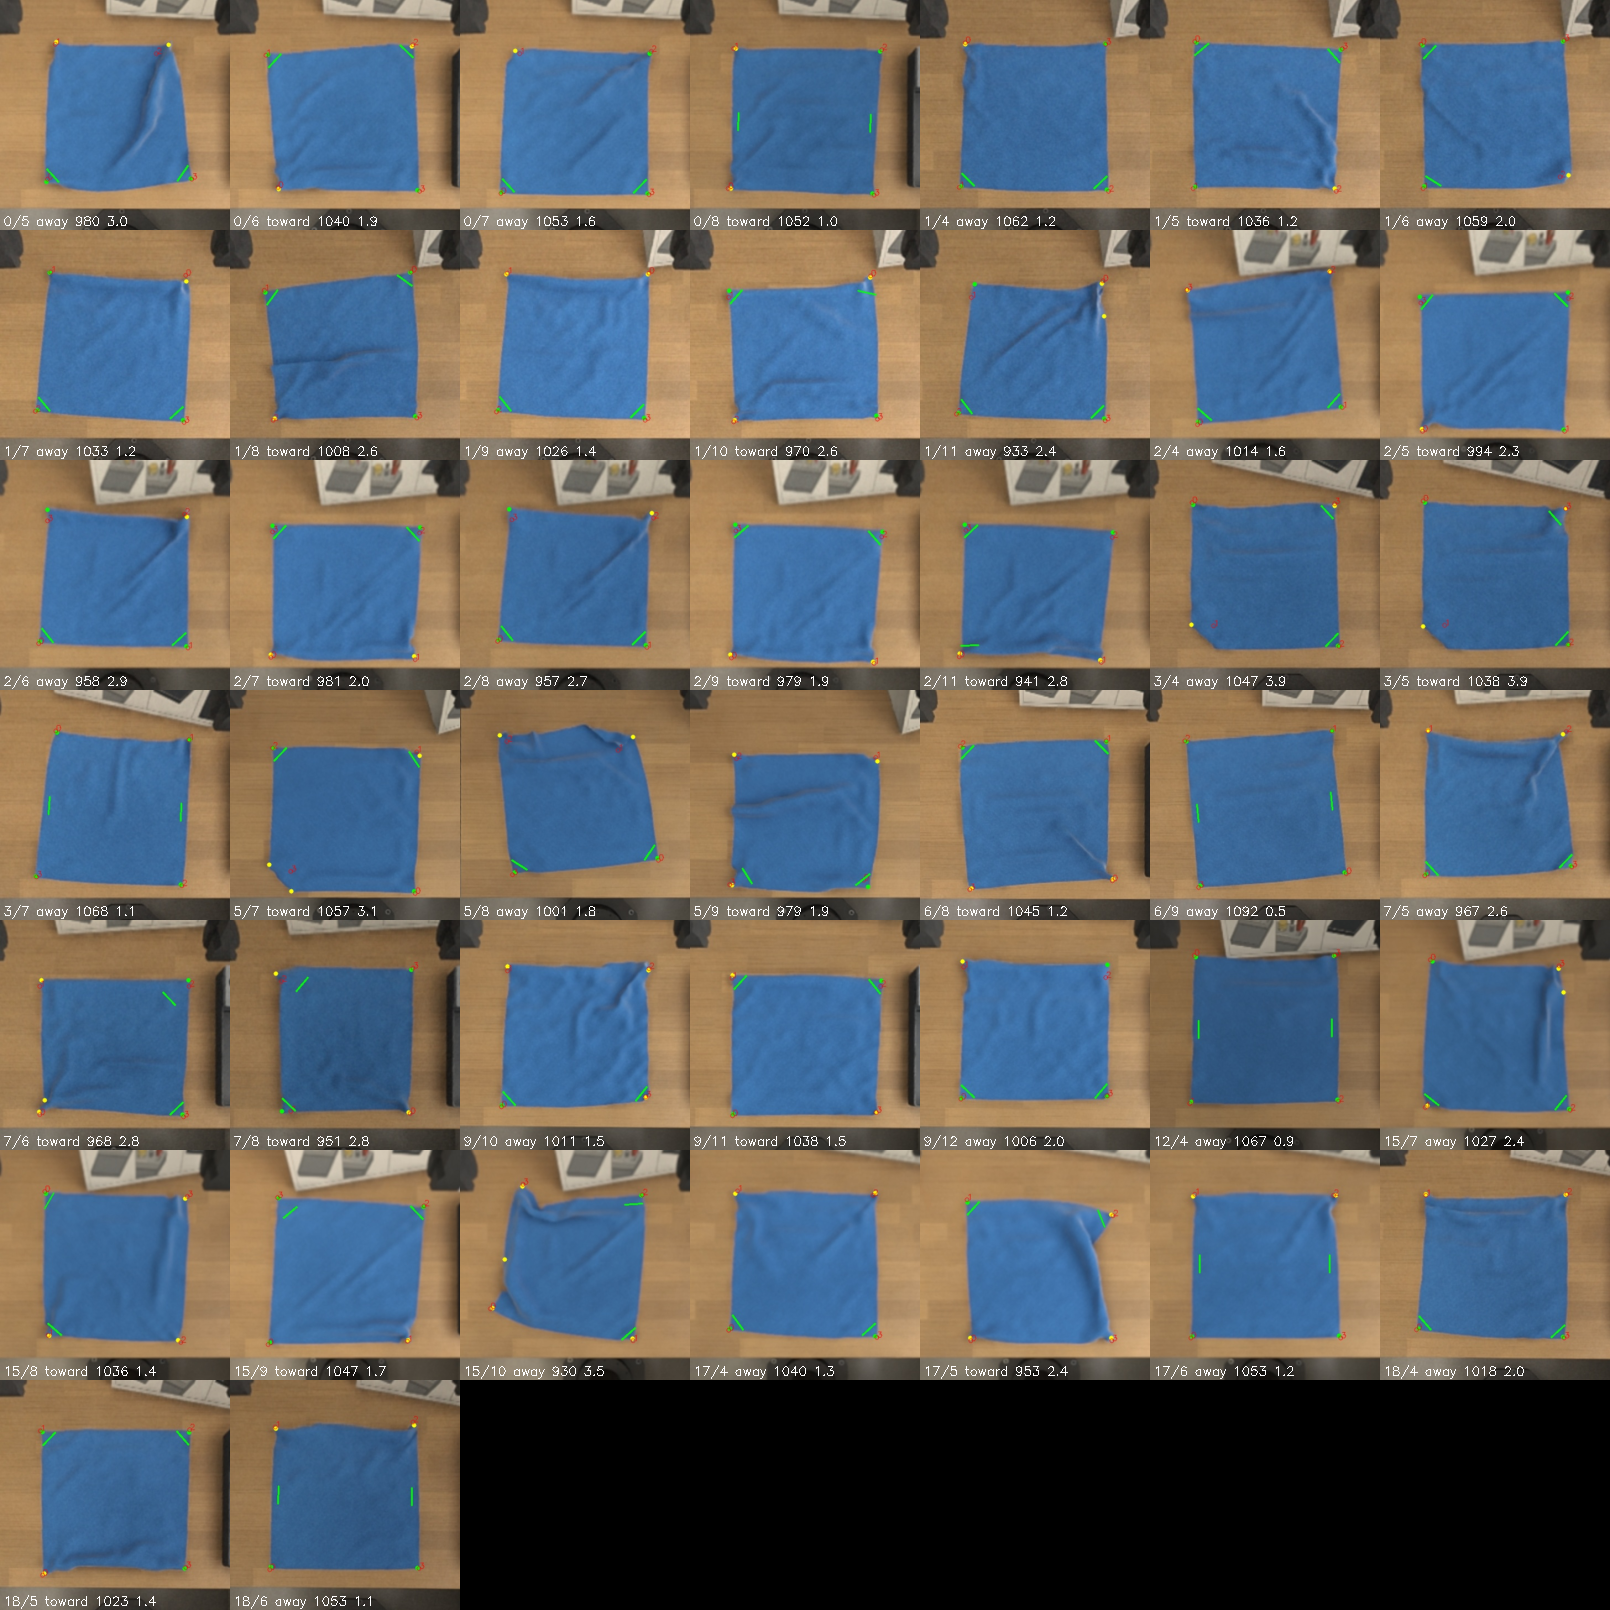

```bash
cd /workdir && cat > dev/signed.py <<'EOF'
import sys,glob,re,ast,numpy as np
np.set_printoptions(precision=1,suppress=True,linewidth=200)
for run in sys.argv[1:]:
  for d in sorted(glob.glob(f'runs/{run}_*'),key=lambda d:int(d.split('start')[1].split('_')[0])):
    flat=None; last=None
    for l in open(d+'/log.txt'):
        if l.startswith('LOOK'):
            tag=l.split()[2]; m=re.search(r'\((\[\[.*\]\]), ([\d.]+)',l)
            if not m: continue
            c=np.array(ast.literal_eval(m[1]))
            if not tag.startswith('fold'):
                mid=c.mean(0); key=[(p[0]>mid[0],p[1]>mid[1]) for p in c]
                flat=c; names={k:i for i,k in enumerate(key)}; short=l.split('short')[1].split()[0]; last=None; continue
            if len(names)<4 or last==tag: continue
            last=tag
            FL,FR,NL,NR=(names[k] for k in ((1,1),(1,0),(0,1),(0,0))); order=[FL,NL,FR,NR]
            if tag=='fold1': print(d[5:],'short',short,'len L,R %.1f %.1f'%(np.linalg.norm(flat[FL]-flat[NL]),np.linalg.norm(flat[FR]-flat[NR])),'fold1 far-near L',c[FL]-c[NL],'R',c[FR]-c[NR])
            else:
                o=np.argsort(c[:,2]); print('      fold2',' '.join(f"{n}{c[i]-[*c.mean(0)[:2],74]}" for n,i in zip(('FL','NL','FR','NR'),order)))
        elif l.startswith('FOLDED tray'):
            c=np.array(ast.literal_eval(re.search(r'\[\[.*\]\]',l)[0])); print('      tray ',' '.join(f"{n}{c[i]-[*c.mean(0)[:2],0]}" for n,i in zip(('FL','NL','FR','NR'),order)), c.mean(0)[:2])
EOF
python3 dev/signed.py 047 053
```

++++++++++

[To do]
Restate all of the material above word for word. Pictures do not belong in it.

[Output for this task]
```bash
cd /workdir && cat > dev/signed.py <<'EOF'
import sys,glob,re,ast,numpy as np
np.set_printoptions(precision=1,suppress=True,linewidth=200)
for run in sys.argv[1:]:
  for d in sorted(glob.glob(f'runs/{run}_*'),key=lambda d:int(d.split('start')[1].split('_')[0])):
    flat=None; last=None
    for l in open(d+'/log.txt'):
        if l.startswith('LOOK'):
            tag=l.split()[2]; m=re.search(r'\((\[\[.*\]\]), ([\d.]+)',l)
            if not m: continue
            c=np.array(ast.literal_eval(m[1]))
            if not tag.startswith('fold'):
                mid=c.mean(0); key=[(p[0]>mid[0],p[1]>mid[1]) for p in c]
                flat=c; names={k:i for i,k in enumerate(key)}; short=l.split('short')[1].split()[0]; last=None; continue
            if len(names)<4 or last==tag: continue
            last=tag
            FL,FR,NL,NR=(names[k] for k in ((1,1),(1,0),(0,1),(0,0))); order=[FL,NL,FR,NR]
            if tag=='fold1': print(d[5:],'short',short,'len L,R %.1f %.1f'%(np.linalg.norm(flat[FL]-flat[NL]),np.linalg.norm(flat[FR]-flat[NR])),'fold1 far-near L',c[FL]-c[NL],'R',c[FR]-c[NR])
            else:
                o=np.argsort(c[:,2]); print('      fold2',' '.join(f"{n}{c[i]-[*c.mean(0)[:2],74]}" for n,i in zip(('FL','NL','FR','NR'),order)))
        elif l.startswith('FOLDED tray'):
            c=np.array(ast.literal_eval(re.search(r'\[\[.*\]\]',l)[0])); print('      tray ',' '.join(f"{n}{c[i]-[*c.mean(0)[:2],0]}" for n,i in zip(('FL','NL','FR','NR'),order)), c.mean(0)[:2])
EOF
python3 dev/signed.py 047 053
```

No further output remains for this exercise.